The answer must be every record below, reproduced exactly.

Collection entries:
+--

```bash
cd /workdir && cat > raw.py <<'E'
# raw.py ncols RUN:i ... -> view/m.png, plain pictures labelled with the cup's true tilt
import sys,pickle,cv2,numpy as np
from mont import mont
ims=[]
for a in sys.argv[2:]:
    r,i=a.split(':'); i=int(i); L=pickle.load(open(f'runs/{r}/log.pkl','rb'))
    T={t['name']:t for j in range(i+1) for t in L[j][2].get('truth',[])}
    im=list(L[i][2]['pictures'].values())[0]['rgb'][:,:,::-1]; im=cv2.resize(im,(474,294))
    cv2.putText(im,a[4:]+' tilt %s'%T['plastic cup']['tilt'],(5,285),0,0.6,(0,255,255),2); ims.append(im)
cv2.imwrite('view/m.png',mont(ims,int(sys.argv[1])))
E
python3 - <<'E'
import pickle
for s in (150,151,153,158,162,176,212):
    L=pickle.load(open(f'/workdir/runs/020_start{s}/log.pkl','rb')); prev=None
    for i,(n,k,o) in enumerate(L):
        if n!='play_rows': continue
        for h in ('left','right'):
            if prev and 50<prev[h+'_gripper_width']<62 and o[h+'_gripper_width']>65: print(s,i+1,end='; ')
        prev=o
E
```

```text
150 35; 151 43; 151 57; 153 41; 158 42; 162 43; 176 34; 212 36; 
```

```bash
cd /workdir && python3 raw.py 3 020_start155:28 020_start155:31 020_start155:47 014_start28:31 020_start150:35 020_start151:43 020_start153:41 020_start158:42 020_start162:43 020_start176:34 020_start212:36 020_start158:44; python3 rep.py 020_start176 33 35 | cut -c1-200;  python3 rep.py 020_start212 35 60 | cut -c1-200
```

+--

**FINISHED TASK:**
```bash
cd /workdir && cat > raw.py <<'E'
# raw.py ncols RUN:i ... -> view/m.png, plain pictures labelled with the cup's true tilt
import sys,pickle,cv2,numpy as np
from mont import mont
ims=[]
for a in sys.argv[2:]:
    r,i=a.split(':'); i=int(i); L=pickle.load(open(f'runs/{r}/log.pkl','rb'))
    T={t['name']:t for j in range(i+1) for t in L[j][2].get('truth',[])}
    im=list(L[i][2]['pictures'].values())[0]['rgb'][:,:,::-1]; im=cv2.resize(im,(474,294))
    cv2.putText(im,a[4:]+' tilt %s'%T['plastic cup']['tilt'],(5,285),0,0.6,(0,255,255),2); ims.append(im)
cv2.imwrite('view/m.png',mont(ims,int(sys.argv[1])))
E
python3 - <<'E'
import pickle
for s in (150,151,153,158,162,176,212):
    L=pickle.load(open(f'/workdir/runs/020_start{s}/log.pkl','rb')); prev=None
    for i,(n,k,o) in enumerate(L):
        if n!='play_rows': continue
        for h in ('left','right'):
            if prev and 50<prev[h+'_gripper_width']<62 and o[h+'_gripper_width']>65: print(s,i+1,end='; ')
        prev=o
E
```

```text
150 35; 151 43; 151 57; 153 41; 158 42; 162 43; 176 34; 212 36; 
```

```bash
cd /workdir && python3 raw.py 3 020_start155:28 020_start155:31 020_start155:47 014_start28:31 020_start150:35 020_start151:43 020_start153:41 020_start158:42 020_start162:43 020_start176:34 020_start212:36 020_start158:44; python3 rep.py 020_start176 33 35 | cut -c1-200;  python3 rep.py 020_start212 35 60 | cut -c1-200
```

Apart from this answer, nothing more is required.